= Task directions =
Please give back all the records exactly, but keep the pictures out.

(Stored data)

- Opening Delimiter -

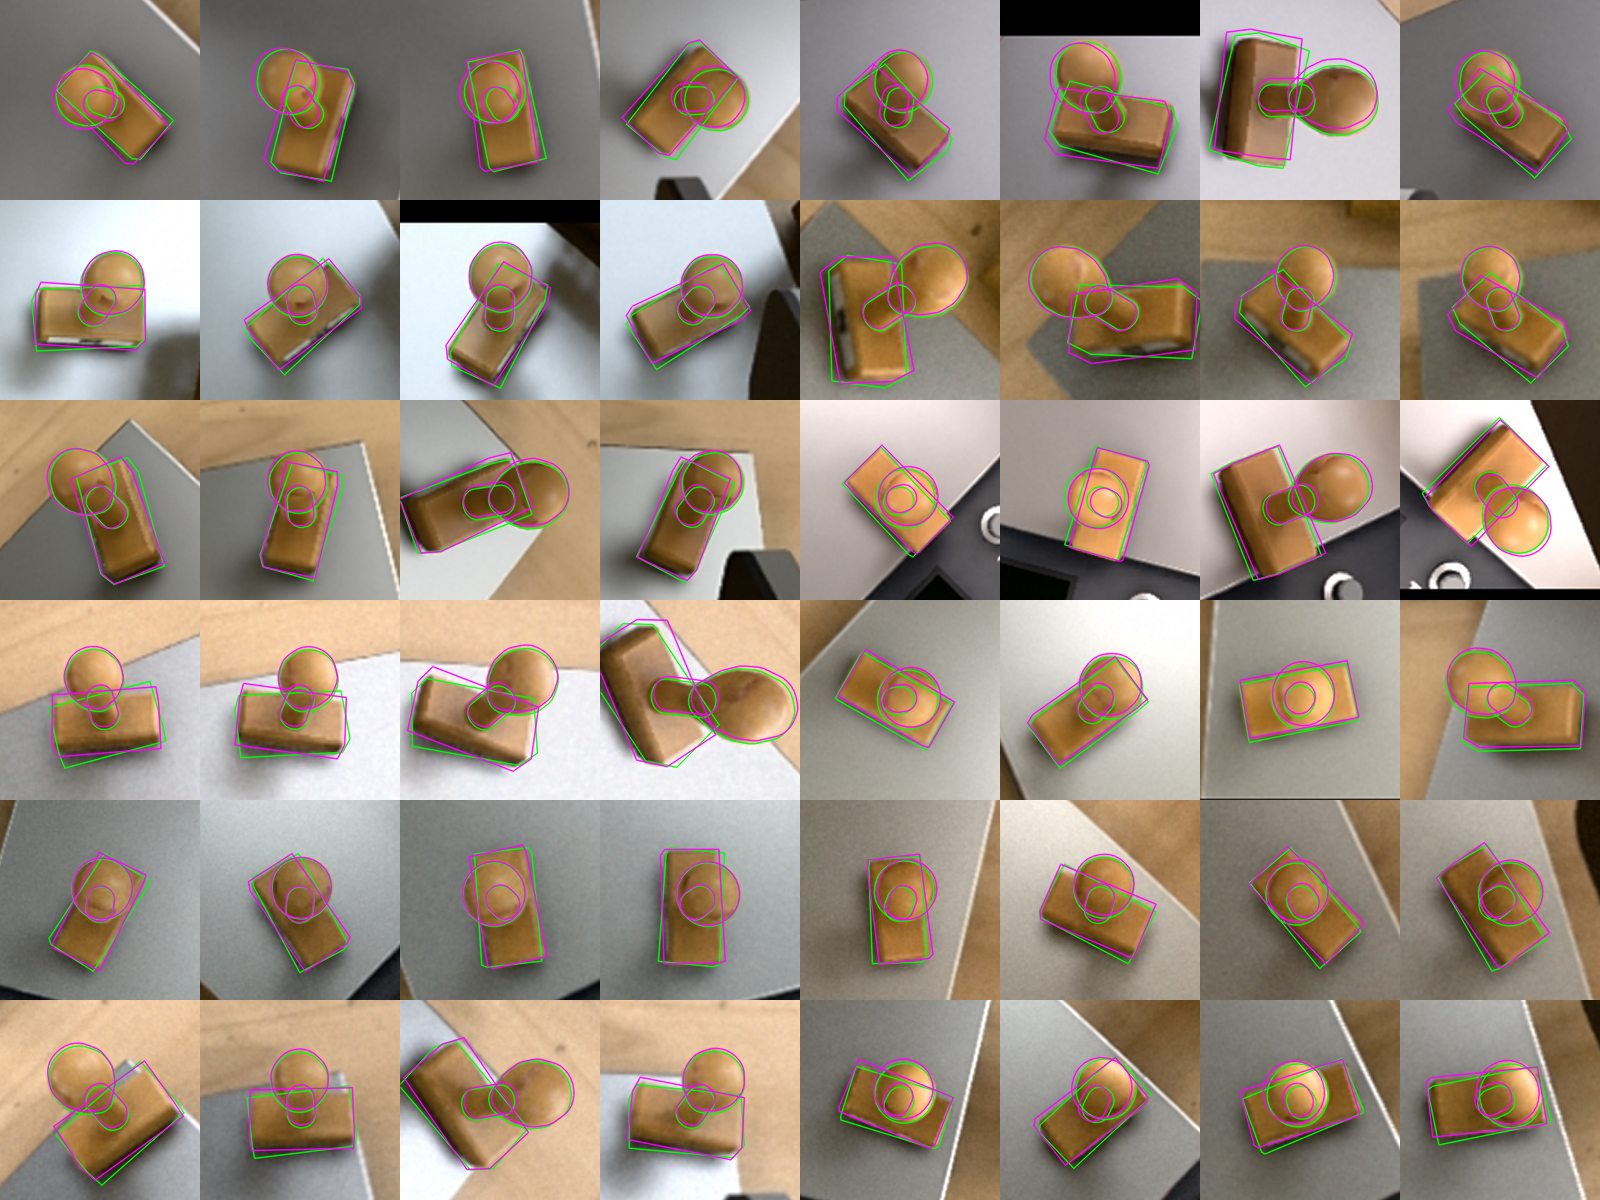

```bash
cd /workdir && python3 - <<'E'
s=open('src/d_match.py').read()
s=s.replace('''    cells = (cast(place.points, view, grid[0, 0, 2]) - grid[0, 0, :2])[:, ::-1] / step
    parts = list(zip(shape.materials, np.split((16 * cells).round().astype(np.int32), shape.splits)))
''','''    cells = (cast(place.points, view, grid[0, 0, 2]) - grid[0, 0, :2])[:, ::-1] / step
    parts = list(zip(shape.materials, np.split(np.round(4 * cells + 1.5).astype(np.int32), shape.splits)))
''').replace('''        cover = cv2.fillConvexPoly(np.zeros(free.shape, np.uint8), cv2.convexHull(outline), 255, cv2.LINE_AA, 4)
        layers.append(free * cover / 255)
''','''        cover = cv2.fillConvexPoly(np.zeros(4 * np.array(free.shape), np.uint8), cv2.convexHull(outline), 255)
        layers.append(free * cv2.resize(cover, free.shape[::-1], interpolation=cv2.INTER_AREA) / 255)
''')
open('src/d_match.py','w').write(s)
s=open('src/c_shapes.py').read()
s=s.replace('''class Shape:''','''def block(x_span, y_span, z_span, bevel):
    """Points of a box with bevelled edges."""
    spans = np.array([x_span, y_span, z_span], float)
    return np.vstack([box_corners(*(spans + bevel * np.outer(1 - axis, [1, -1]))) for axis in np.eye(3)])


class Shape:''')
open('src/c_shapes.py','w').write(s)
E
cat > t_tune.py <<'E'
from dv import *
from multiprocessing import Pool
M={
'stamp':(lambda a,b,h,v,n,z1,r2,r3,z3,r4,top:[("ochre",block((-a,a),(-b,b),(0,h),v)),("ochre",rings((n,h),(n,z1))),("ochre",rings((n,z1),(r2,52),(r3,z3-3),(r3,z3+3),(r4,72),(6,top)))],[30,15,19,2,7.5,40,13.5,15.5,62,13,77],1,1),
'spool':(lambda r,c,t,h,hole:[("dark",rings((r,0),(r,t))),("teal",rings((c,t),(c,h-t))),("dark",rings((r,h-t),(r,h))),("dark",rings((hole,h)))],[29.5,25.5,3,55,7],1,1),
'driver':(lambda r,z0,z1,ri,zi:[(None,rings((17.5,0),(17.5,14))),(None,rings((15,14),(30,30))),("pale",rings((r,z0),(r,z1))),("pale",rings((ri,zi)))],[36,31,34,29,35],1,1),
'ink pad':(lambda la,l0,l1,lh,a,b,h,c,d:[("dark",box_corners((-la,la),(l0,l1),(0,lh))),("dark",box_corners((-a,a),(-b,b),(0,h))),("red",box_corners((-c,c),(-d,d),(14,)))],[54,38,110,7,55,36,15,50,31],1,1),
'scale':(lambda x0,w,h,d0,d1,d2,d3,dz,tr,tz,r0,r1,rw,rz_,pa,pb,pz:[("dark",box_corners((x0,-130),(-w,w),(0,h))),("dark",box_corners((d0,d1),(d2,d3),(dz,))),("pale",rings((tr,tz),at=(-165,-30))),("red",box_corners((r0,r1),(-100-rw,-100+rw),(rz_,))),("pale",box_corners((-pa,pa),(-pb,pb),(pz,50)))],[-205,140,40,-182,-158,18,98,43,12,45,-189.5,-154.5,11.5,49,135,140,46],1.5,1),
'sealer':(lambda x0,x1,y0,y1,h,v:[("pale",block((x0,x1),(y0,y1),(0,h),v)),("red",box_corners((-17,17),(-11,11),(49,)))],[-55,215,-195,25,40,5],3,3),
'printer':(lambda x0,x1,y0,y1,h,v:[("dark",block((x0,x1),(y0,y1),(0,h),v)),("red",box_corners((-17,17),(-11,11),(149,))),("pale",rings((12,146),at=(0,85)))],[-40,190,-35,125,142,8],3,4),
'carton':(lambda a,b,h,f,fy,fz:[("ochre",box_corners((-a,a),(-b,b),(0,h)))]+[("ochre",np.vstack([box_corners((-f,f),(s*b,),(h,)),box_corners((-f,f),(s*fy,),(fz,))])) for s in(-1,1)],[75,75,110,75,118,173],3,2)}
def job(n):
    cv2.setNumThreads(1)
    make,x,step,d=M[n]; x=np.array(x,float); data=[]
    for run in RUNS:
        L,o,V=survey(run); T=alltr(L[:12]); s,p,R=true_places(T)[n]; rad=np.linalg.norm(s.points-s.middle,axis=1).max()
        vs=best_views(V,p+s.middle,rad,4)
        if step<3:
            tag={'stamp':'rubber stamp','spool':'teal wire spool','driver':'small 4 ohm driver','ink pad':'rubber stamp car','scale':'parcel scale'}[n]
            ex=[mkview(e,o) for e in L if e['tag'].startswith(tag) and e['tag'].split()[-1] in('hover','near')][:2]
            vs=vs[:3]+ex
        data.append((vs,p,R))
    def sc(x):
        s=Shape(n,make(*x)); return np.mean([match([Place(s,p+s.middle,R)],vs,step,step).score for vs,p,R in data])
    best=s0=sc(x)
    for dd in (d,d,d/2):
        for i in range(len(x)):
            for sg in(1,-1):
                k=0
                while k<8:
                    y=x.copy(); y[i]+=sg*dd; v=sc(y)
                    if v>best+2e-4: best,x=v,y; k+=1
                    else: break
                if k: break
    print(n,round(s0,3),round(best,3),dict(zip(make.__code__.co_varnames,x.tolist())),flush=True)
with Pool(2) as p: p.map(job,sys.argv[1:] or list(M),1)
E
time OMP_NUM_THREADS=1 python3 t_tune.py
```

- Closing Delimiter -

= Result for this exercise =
```bash
cd /workdir && python3 - <<'E'
s=open('src/d_match.py').read()
s=s.replace('''    cells = (cast(place.points, view, grid[0, 0, 2]) - grid[0, 0, :2])[:, ::-1] / step
    parts = list(zip(shape.materials, np.split((16 * cells).round().astype(np.int32), shape.splits)))
''','''    cells = (cast(place.points, view, grid[0, 0, 2]) - grid[0, 0, :2])[:, ::-1] / step
    parts = list(zip(shape.materials, np.split(np.round(4 * cells + 1.5).astype(np.int32), shape.splits)))
''').replace('''        cover = cv2.fillConvexPoly(np.zeros(free.shape, np.uint8), cv2.convexHull(outline), 255, cv2.LINE_AA, 4)
        layers.append(free * cover / 255)
''','''        cover = cv2.fillConvexPoly(np.zeros(4 * np.array(free.shape), np.uint8), cv2.convexHull(outline), 255)
        layers.append(free * cv2.resize(cover, free.shape[::-1], interpolation=cv2.INTER_AREA) / 255)
''')
open('src/d_match.py','w').write(s)
s=open('src/c_shapes.py').read()
s=s.replace('''class Shape:''','''def block(x_span, y_span, z_span, bevel):
    """Points of a box with bevelled edges."""
    spans = np.array([x_span, y_span, z_span], float)
    return np.vstack([box_corners(*(spans + bevel * np.outer(1 - axis, [1, -1]))) for axis in np.eye(3)])


class Shape:''')
open('src/c_shapes.py','w').write(s)
E
cat > t_tune.py <<'E'
from dv import *
from multiprocessing import Pool
M={
'stamp':(lambda a,b,h,v,n,z1,r2,r3,z3,r4,top:[("ochre",block((-a,a),(-b,b),(0,h),v)),("ochre",rings((n,h),(n,z1))),("ochre",rings((n,z1),(r2,52),(r3,z3-3),(r3,z3+3),(r4,72),(6,top)))],[30,15,19,2,7.5,40,13.5,15.5,62,13,77],1,1),
'spool':(lambda r,c,t,h,hole:[("dark",rings((r,0),(r,t))),("teal",rings((c,t),(c,h-t))),("dark",rings((r,h-t),(r,h))),("dark",rings((hole,h)))],[29.5,25.5,3,55,7],1,1),
'driver':(lambda r,z0,z1,ri,zi:[(None,rings((17.5,0),(17.5,14))),(None,rings((15,14),(30,30))),("pale",rings((r,z0),(r,z1))),("pale",rings((ri,zi)))],[36,31,34,29,35],1,1),
'ink pad':(lambda la,l0,l1,lh,a,b,h,c,d:[("dark",box_corners((-la,la),(l0,l1),(0,lh))),("dark",box_corners((-a,a),(-b,b),(0,h))),("red",box_corners((-c,c),(-d,d),(14,)))],[54,38,110,7,55,36,15,50,31],1,1),
'scale':(lambda x0,w,h,d0,d1,d2,d3,dz,tr,tz,r0,r1,rw,rz_,pa,pb,pz:[("dark",box_corners((x0,-130),(-w,w),(0,h))),("dark",box_corners((d0,d1),(d2,d3),(dz,))),("pale",rings((tr,tz),at=(-165,-30))),("red",box_corners((r0,r1),(-100-rw,-100+rw),(rz_,))),("pale",box_corners((-pa,pa),(-pb,pb),(pz,50)))],[-205,140,40,-182,-158,18,98,43,12,45,-189.5,-154.5,11.5,49,135,140,46],1.5,1),
'sealer':(lambda x0,x1,y0,y1,h,v:[("pale",block((x0,x1),(y0,y1),(0,h),v)),("red",box_corners((-17,17),(-11,11),(49,)))],[-55,215,-195,25,40,5],3,3),
'printer':(lambda x0,x1,y0,y1,h,v:[("dark",block((x0,x1),(y0,y1),(0,h),v)),("red",box_corners((-17,17),(-11,11),(149,))),("pale",rings((12,146),at=(0,85)))],[-40,190,-35,125,142,8],3,4),
'carton':(lambda a,b,h,f,fy,fz:[("ochre",box_corners((-a,a),(-b,b),(0,h)))]+[("ochre",np.vstack([box_corners((-f,f),(s*b,),(h,)),box_corners((-f,f),(s*fy,),(fz,))])) for s in(-1,1)],[75,75,110,75,118,173],3,2)}
def job(n):
    cv2.setNumThreads(1)
    make,x,step,d=M[n]; x=np.array(x,float); data=[]
    for run in RUNS:
        L,o,V=survey(run); T=alltr(L[:12]); s,p,R=true_places(T)[n]; rad=np.linalg.norm(s.points-s.middle,axis=1).max()
        vs=best_views(V,p+s.middle,rad,4)
        if step<3:
            tag={'stamp':'rubber stamp','spool':'teal wire spool','driver':'small 4 ohm driver','ink pad':'rubber stamp car','scale':'parcel scale'}[n]
            ex=[mkview(e,o) for e in L if e['tag'].startswith(tag) and e['tag'].split()[-1] in('hover','near')][:2]
            vs=vs[:3]+ex
        data.append((vs,p,R))
    def sc(x):
        s=Shape(n,make(*x)); return np.mean([match([Place(s,p+s.middle,R)],vs,step,step).score for vs,p,R in data])
    best=s0=sc(x)
    for dd in (d,d,d/2):
        for i in range(len(x)):
            for sg in(1,-1):
                k=0
                while k<8:
                    y=x.copy(); y[i]+=sg*dd; v=sc(y)
                    if v>best+2e-4: best,x=v,y; k+=1
                    else: break
                if k: break
    print(n,round(s0,3),round(best,3),dict(zip(make.__code__.co_varnames,x.tolist())),flush=True)
with Pool(2) as p: p.map(job,sys.argv[1:] or list(M),1)
E
time OMP_NUM_THREADS=1 python3 t_tune.py
```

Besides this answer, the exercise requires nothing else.